2.3. Der Beschwerdeführer macht substanziiert eine unrichtige Anwendung der Verjährungsregeln geltend. Seine Kritik ist begründet. Die Vorinstanz erwägt zur Frage des für die Verjährung massgeblichen Rechts einzig, das aktuelle kantonale Baugesetz vom 15. Dezember 2016 sei "in übergangsrechtlicher Hinsicht anwendbar", unter Hinweis auf die intertemporalen Regelungen von Art. T1-1 des betreffenden Baugesetzes i.V.m. Art. 389 StGB. Sie verneint gestützt auf die entsprechende Gesetzgebung den Eintritt der Verjährung (vgl. angefochtenes Urteil E. 4.1 S. 5 f., insbesondere E. 4.1.2 S. 6, und E. 4.2 f. S. 6 ff.). Wie nachfolgend zu zeigen ist, kann dieser Beurteilung nicht gefolgt werden.
2.4.
2.4.1. Das Baugesetz des Kantons Wallis wurde per 1. Januar 2018 totalrevidiert (vgl. Botschaft zum Entwurf für die Änderung des Baugesetzes vom 8. Februar 1996). Das bis dahin in Kraft gewesene alte Baugesetz (Baugesetz vom 8. Februar 1996 des Kantons Wallis, aBauG/VS, SGS 705.1) und das neu in Kraft getretene aktuelle Baugesetz (Baugesetz vom 15. Dezember 2016 des Kantons Wallis, BauG/VS, SGS 705.1) sehen in gleicher Weise vor, dass von der zuständigen Behörde mit einer Busse von Fr. 1'000.-- bis Fr. 100'000.-- zu bestrafen ist, wer als Verantwortlicher, namentlich als Eigentümer, unter anderem Bedingungen und Auflagen der erteilten Baubewilligung nicht einhält (vgl. Art. 54 Abs. 1 lit. a aBauG/VS und Art. 61 Abs. 1 lit. a BauG/VS).

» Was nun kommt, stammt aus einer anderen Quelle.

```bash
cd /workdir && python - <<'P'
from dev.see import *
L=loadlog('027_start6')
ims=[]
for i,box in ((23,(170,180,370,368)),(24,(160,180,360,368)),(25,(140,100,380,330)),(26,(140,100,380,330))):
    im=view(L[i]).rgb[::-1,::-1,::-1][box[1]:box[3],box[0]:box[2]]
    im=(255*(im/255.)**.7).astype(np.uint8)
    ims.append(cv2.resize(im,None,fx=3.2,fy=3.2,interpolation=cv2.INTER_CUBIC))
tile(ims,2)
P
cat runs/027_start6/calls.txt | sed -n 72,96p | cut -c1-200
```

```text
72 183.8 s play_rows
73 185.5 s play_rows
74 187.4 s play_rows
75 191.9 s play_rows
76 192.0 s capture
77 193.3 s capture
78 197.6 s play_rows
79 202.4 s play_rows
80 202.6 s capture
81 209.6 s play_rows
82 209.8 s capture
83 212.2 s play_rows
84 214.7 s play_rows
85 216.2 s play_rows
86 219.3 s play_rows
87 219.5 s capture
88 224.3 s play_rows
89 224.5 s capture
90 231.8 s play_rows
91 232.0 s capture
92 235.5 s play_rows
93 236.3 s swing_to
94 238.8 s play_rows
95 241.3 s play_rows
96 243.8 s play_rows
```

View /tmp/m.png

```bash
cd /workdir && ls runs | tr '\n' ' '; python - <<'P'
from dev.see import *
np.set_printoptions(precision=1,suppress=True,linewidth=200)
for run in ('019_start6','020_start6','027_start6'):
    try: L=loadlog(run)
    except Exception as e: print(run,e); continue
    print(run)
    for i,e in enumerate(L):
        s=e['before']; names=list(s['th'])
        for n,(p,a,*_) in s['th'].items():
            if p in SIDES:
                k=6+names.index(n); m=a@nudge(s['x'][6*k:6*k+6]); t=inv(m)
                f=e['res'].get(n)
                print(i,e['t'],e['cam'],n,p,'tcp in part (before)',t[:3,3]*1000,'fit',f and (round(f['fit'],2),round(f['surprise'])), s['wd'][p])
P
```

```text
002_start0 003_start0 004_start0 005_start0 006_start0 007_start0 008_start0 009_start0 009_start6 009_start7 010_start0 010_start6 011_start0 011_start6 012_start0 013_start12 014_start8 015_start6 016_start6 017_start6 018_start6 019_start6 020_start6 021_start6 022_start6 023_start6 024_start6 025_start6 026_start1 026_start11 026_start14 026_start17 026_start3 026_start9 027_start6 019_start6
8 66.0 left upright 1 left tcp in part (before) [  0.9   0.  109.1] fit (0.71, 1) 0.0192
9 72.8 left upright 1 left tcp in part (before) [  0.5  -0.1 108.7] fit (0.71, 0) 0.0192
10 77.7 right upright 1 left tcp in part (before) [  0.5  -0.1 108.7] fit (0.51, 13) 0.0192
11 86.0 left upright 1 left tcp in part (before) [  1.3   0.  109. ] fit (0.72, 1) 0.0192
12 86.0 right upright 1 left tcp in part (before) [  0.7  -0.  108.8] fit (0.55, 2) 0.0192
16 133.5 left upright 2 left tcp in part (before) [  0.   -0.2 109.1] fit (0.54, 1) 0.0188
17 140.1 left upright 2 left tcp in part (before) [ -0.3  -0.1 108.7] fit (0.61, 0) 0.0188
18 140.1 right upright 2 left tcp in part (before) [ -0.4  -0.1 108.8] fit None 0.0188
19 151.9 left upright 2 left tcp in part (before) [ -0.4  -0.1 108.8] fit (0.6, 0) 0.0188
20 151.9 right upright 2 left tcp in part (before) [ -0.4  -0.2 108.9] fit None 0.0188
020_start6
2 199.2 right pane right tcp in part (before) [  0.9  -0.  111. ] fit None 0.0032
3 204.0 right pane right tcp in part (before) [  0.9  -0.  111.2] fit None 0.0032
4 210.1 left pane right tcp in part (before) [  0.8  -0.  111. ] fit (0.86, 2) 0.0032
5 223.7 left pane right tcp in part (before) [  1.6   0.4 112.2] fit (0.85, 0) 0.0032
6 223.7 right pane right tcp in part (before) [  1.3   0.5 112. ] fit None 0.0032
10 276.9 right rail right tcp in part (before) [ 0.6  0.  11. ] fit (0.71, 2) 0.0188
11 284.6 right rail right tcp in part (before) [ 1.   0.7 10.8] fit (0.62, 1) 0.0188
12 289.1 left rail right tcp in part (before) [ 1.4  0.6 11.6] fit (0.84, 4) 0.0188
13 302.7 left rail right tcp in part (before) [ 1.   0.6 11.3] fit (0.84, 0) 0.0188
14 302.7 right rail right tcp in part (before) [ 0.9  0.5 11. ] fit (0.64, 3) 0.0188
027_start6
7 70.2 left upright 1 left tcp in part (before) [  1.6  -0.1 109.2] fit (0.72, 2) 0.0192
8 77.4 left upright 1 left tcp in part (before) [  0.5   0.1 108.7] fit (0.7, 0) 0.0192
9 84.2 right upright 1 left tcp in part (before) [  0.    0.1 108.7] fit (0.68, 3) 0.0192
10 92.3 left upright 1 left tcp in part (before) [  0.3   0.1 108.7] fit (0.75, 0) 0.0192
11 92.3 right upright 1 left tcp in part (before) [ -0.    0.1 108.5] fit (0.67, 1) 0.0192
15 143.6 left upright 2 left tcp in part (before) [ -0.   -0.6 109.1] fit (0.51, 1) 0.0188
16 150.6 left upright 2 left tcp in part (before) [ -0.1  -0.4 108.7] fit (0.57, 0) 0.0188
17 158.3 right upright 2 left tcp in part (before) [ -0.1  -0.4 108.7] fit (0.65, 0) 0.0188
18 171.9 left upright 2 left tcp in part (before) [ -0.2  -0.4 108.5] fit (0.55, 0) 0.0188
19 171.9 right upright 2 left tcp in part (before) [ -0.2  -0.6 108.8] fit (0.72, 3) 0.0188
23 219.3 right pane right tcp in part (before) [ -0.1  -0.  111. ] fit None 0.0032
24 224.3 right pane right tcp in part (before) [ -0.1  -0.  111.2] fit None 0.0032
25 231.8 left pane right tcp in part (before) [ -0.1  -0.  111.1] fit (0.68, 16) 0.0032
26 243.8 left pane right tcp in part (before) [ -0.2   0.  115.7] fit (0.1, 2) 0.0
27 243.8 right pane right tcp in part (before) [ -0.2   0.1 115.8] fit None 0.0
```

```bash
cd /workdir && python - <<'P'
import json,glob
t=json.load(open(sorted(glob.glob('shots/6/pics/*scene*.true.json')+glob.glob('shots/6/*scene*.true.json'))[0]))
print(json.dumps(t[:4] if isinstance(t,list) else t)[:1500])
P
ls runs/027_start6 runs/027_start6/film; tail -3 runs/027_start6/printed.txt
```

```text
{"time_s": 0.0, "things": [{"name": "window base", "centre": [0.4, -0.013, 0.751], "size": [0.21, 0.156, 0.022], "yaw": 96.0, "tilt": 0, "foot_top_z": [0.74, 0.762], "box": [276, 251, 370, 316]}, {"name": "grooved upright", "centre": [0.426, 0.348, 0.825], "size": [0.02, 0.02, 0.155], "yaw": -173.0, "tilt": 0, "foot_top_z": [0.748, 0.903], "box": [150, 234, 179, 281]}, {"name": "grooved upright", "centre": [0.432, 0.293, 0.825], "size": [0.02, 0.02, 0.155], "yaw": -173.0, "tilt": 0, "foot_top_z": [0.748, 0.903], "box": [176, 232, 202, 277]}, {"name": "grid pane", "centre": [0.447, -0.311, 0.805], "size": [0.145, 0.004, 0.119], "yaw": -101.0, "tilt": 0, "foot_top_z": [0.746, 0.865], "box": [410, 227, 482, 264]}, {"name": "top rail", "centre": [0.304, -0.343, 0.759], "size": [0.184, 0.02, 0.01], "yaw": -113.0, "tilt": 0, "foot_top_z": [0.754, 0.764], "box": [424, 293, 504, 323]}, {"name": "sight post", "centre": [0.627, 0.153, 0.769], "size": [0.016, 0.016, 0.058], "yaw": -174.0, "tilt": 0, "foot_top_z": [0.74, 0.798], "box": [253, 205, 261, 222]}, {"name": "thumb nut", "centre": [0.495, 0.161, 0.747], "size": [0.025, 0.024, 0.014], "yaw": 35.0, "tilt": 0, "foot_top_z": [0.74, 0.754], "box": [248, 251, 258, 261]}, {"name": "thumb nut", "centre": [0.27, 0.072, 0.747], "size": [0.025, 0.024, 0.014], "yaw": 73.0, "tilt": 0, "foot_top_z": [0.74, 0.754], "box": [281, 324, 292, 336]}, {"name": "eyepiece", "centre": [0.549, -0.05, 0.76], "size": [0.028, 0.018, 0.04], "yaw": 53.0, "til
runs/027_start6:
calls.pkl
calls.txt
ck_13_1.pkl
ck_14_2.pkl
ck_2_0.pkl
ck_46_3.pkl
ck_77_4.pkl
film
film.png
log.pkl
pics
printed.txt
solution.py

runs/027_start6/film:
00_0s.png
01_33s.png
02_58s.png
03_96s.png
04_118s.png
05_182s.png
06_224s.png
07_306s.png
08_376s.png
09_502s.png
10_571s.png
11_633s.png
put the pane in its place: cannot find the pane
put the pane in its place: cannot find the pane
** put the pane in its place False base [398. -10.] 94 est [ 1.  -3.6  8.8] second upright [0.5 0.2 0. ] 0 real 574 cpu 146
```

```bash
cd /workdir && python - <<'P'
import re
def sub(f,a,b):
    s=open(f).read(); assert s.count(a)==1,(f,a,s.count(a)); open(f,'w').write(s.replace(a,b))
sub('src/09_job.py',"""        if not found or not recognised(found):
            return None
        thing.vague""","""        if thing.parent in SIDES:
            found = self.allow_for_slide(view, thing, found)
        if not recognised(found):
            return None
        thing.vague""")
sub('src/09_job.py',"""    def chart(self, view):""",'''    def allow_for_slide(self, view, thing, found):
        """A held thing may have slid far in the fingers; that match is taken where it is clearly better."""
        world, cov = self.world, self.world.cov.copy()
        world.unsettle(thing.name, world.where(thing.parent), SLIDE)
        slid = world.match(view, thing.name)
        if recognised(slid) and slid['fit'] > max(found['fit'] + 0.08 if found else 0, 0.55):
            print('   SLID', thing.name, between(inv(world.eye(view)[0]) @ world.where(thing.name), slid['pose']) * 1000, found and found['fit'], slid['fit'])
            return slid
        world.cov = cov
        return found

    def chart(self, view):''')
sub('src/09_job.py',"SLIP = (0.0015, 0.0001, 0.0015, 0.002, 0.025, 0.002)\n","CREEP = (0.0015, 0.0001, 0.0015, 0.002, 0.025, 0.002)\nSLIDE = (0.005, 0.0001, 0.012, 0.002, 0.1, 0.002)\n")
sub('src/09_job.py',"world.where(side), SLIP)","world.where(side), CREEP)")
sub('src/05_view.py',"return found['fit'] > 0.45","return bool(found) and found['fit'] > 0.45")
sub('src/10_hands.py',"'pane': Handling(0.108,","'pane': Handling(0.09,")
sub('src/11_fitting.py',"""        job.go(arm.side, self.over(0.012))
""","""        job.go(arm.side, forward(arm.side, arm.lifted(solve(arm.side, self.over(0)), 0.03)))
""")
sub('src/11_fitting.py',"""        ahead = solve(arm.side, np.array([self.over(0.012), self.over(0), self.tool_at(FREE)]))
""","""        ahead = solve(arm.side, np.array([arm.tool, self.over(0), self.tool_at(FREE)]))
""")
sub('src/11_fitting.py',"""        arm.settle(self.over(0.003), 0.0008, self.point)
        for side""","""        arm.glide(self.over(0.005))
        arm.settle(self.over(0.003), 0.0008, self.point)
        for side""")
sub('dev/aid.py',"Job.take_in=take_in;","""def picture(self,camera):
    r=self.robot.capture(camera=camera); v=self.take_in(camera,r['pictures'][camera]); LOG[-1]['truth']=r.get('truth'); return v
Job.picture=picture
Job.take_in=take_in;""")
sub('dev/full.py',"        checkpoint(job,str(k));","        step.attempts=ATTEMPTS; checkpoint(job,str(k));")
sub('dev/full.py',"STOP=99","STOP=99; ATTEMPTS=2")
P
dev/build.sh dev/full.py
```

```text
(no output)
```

2.4.2. Hinsichtlich der Verfolgungsverjährung gehen das alte und neue Baugesetz auseinander. Zwar hat seit der Revision des Verjährungsrechts im Strafgesetzbuch per 1. Oktober 2002 (AS 2002 S. 2993, 3146) für das alte und neue Recht gleichermassen zu gelten, dass die Verfolgungsverjährung nicht mehr eintritt, wenn vor Ablauf der Verjährungsfrist ein erstinstanzliches Urteil ergangen ist, dies aufgrund der mit der Revision des Verjährungsrechts eingeführten Bestimmung von Art. 70 Abs. 3 aStGB bzw. der bis heute geltenden Nachfolgebestimmung von Art. 97 Abs. 3 StGB, die unter altem Recht gemäss Art. 59 Abs. 1 des damaligen Einführungsgesetzes zum Schweizerischen Strafgesetzbuch vom 14. September 2006 des Kantons Wallis (aEGStGB/VS, SGS 311.1) und unter neuem Recht gemäss Art. 71 Abs. 1 des aktuellen Einführungsgesetzes zum Strafgesetzbuch vom 12. Mai 2016 des Kantons Wallis (EGStGB/VS, SGS 311.1) als subsidiäres kantonales Recht Anwendung finden. Davon abgesehen bestehen jedoch wesentliche Unterschiede: Das alte Baugesetz statuiert - im Stil des früheren Verjährungsrechts des Strafgesetzbuchs, vgl. dazu z.B. Urteil 6B_1152/2013 vom 28. August 2014 E. 11.4.4 - eine (relative) Verjährungsfrist von drei Jahren und sieht vor, dass diese Frist ab Erkennbarkeit der Widerhandlung zu laufen beginnt und durch jede Untersuchungshandlung unterbrochen wird, und dass jedenfalls nach sechs Jahren die absolute Verjährung eintritt (vgl. Art. 55 Abs. 1, 2 und 3 aBauG/VS). Das neue Baugesetz bestimmt dagegen, dass die Widerhandlungen nach sieben Jahren verjähren, ohne weitere Vorgaben zu machen (vgl. Art. 62 BauG/VS). Unter Beachtung der ergänzend anzuwendenden allgemeinen Verjährungsregeln beginnt die Verjährungsfrist bei Geltung des neuen Baugesetzes demnach im Fall, dass das inkriminierte Verhalten - wie das hier zu beurteilende illegale Bauen - dauert, mit dem Tag zu laufen, an dem dieses Verhalten aufhört (vgl. Art. 71 Abs. 1 EGStGB/VS i.V.m. Art. 98 lit. c StGB; vgl. im Weiteren Botschaft, a.a.O., S. 21).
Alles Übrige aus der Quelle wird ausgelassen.